PN: A importância? É total, é oxigénio, é arte, é comunhão.

JT: São encontros e a oportunidade de ver muitos filmes que não entram em cartaz, mas que só se consegue assistir em festivais.

PN: E não só, é o contacto com outras pessoas, e ao mesmo tempo você mostra o seu filme para outras plateias. Como artista podemos construir uma ponte, uma linguagem que toque as pessoas.

JT: Quando você vai ao cinema, quer sozinho ou acompanhado, acaba de ver o filme e vai embora. No festival não, você tem essa troca que surge depois, de conhecer pessoas e conversar.


RC: Sentiram-se como musas de Godard?

JT: A Nouvelle Vague encanta-me muito e a maneira como eles elaboravam os filmes, e principalmente o Godard, que foi a grande inspiração do Cavi. Ele foi casado com a Anna Karina, enquanto que o Cavi é casado com a Patty.
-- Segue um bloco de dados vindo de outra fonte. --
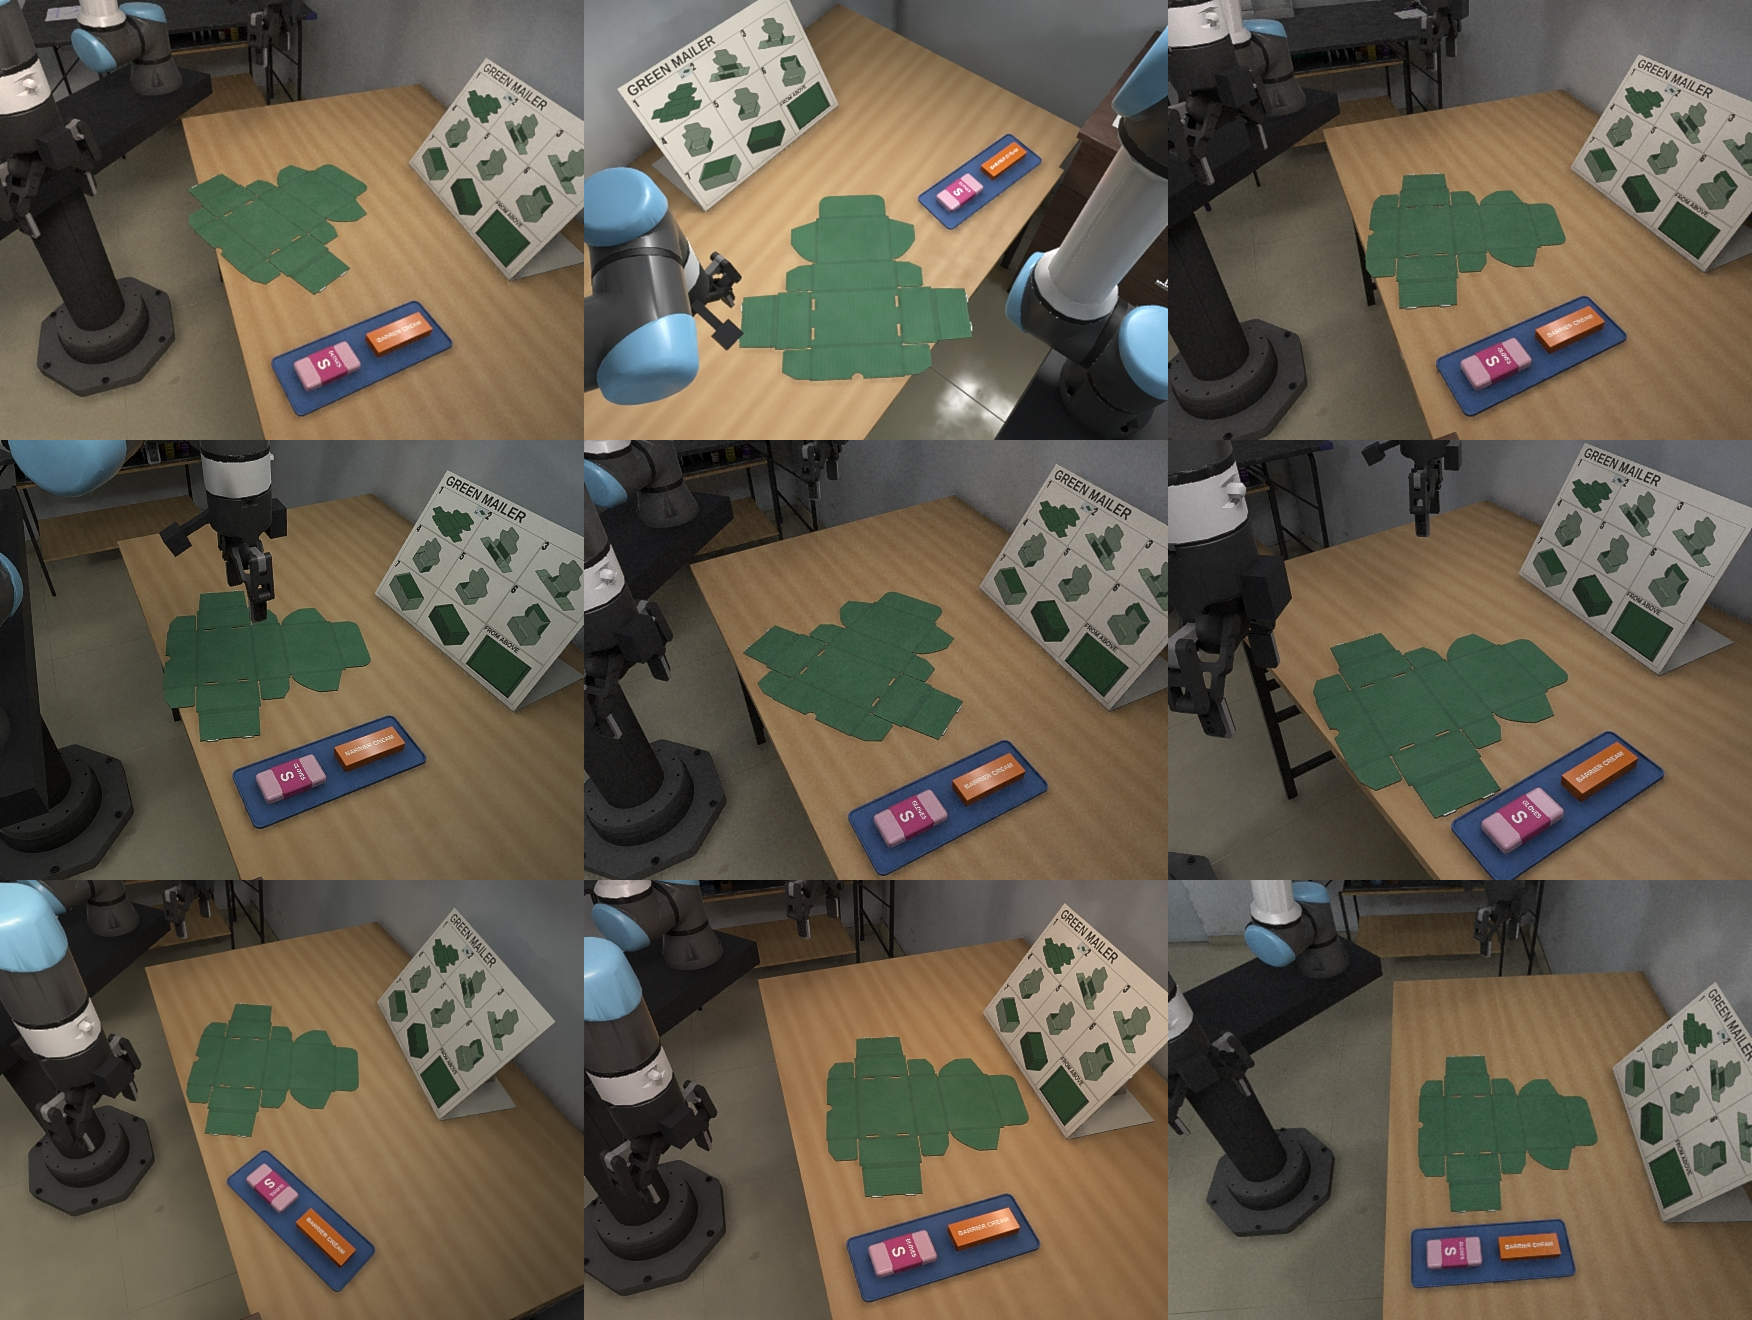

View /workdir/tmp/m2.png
Aí tem essa brincadeira, já que ele é casado com a Patty, mas Anna Karina é a minha referência [risos]. Mas mesmo assim nós somos muito diferentes uma da outra, sendo que eu tenho uma identidade clara que dá para ter lugar da musa, da Diva.

PN: Eu também sou actriz de teatro, aprendi dança contemporânea, mas é agora com esse encontro com Cavi que me tenho dedicado ao Cinema. E, descobri, tal como a Juliana falou, uma outra linguagem com as suas especificidades, mas ainda tenho muito para descobrir. É um universo gigantesco, muito rico, aquele em que eu estou a entrar.